Is it? When I underwent chemotherapy, I did not pay for anything (to be honest, I paid gas to get to the hospital, but did not pay for medics, hospital bed, tests, blood analysis nor lost my salary for the days I could not work). Even though the price of some of the medics that were injected in me twice a month was greater than my monthly salary. Cancer is a disease for which poors are very well treated in France (So yes, in some wealthy country, cash makes no difference).


Yes.

I have relatives who died due to a lack of health care. They felt sick for a long time, but only got treatment once the chronic problem became acute. Unfortunately, when a chronic undiagnosed cancer condition becomes acute, it means that it has metastasized and the survival rates drops precipitously.
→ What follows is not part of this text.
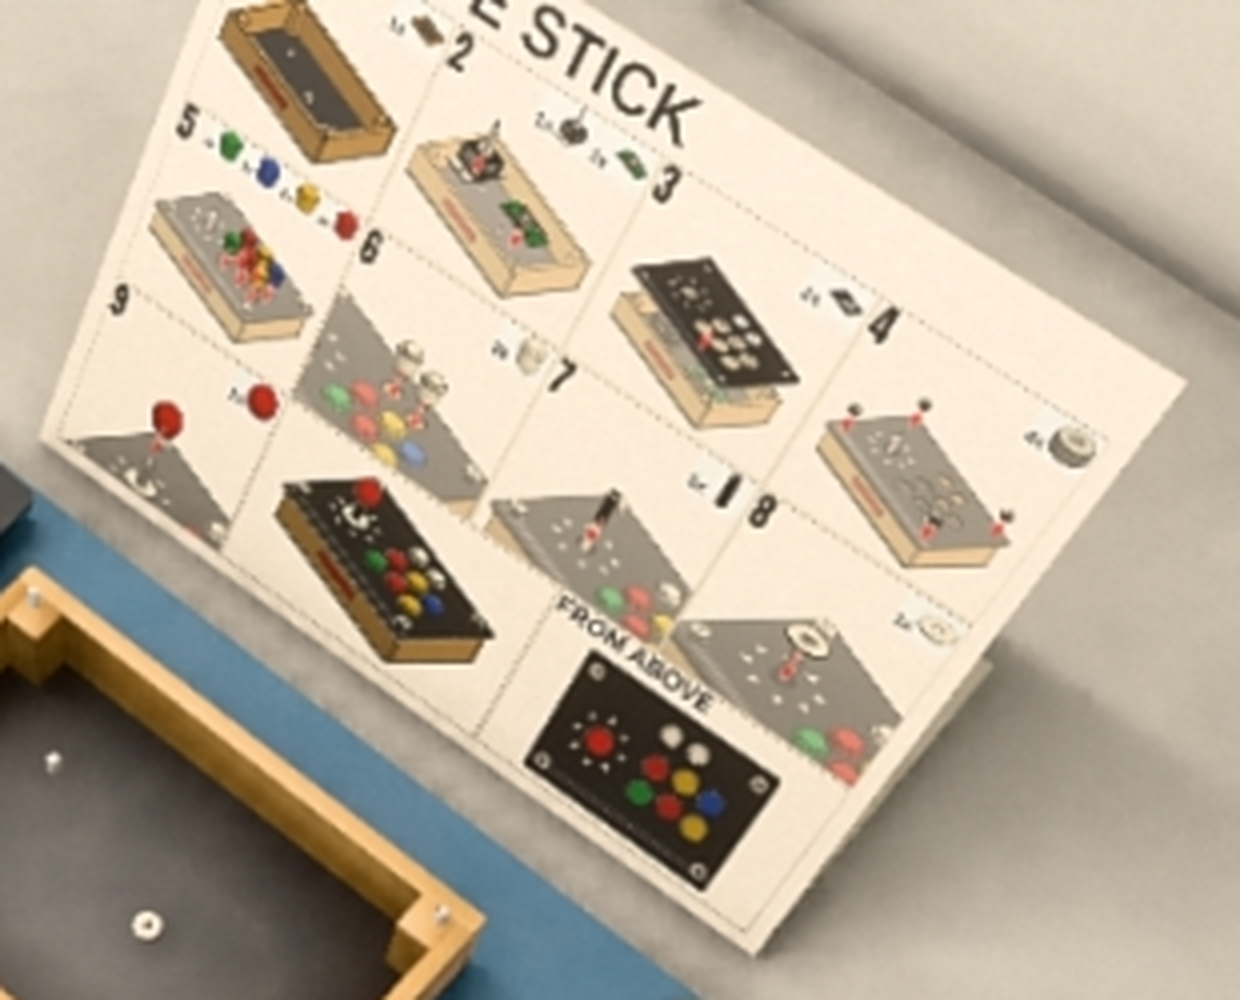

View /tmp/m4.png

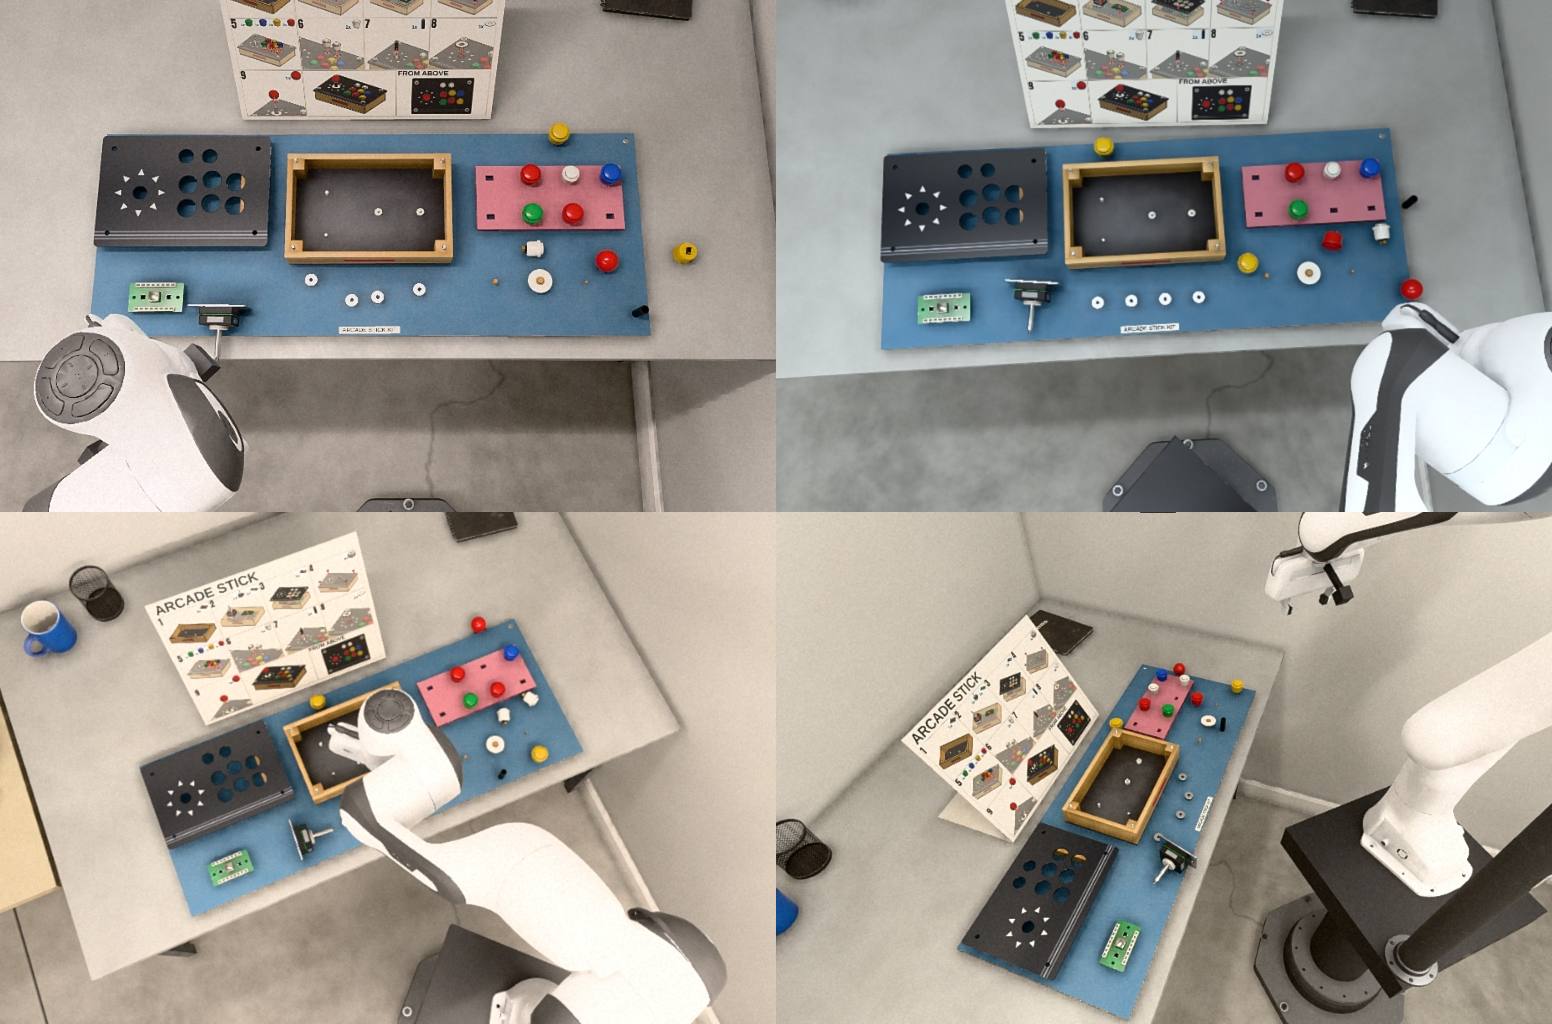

Lack of health care meant that the sick person died in pain instead of getting better early on and living for many more years. (Nota bene: this is a USA story - I am under the impression that this would not happen in basically any other western democracy)


I think it says something that one of the most critically acclaimed TV series in the US right now is premised on a middle-class high school teacher who turns to a life of crime when his state-provided health insurance is insufficient to cover his cancer treatment.


Yes, but what if they needed to stay working just to feed themselves and were unable to work as hard because of the chemo?

Just because a procedure is "free" doesn't mean it doesn't cost anything :)


Social Security and Medicaid/Medicare step in at this point.


By poor I mean the many people paid less than $3usd per day.


Ok, so I felt the article was leading up to something profound, but then it ended with Romney. I am disappoint.


Um, of course Mitt Romney wants to buy something unavailable at any price: The Presidency.


Not at all. Why, I expect a thousand dollar check to each household in the US -- not even per person, just per mailable address -- would do perfectly well. Enclose a nice form letter: "This check is a sample of what my leadership as President can do for you."

Finding the optimal value of the check to get a 51% popular share is left as an exercise for the student.


This actually happened. George Bush did it in 2008, $300 per person:

https://en.wikipedia.org/wiki/Economic_Stimulus_Act_of_2008

> 51% popular share

electoral college share, not popular share.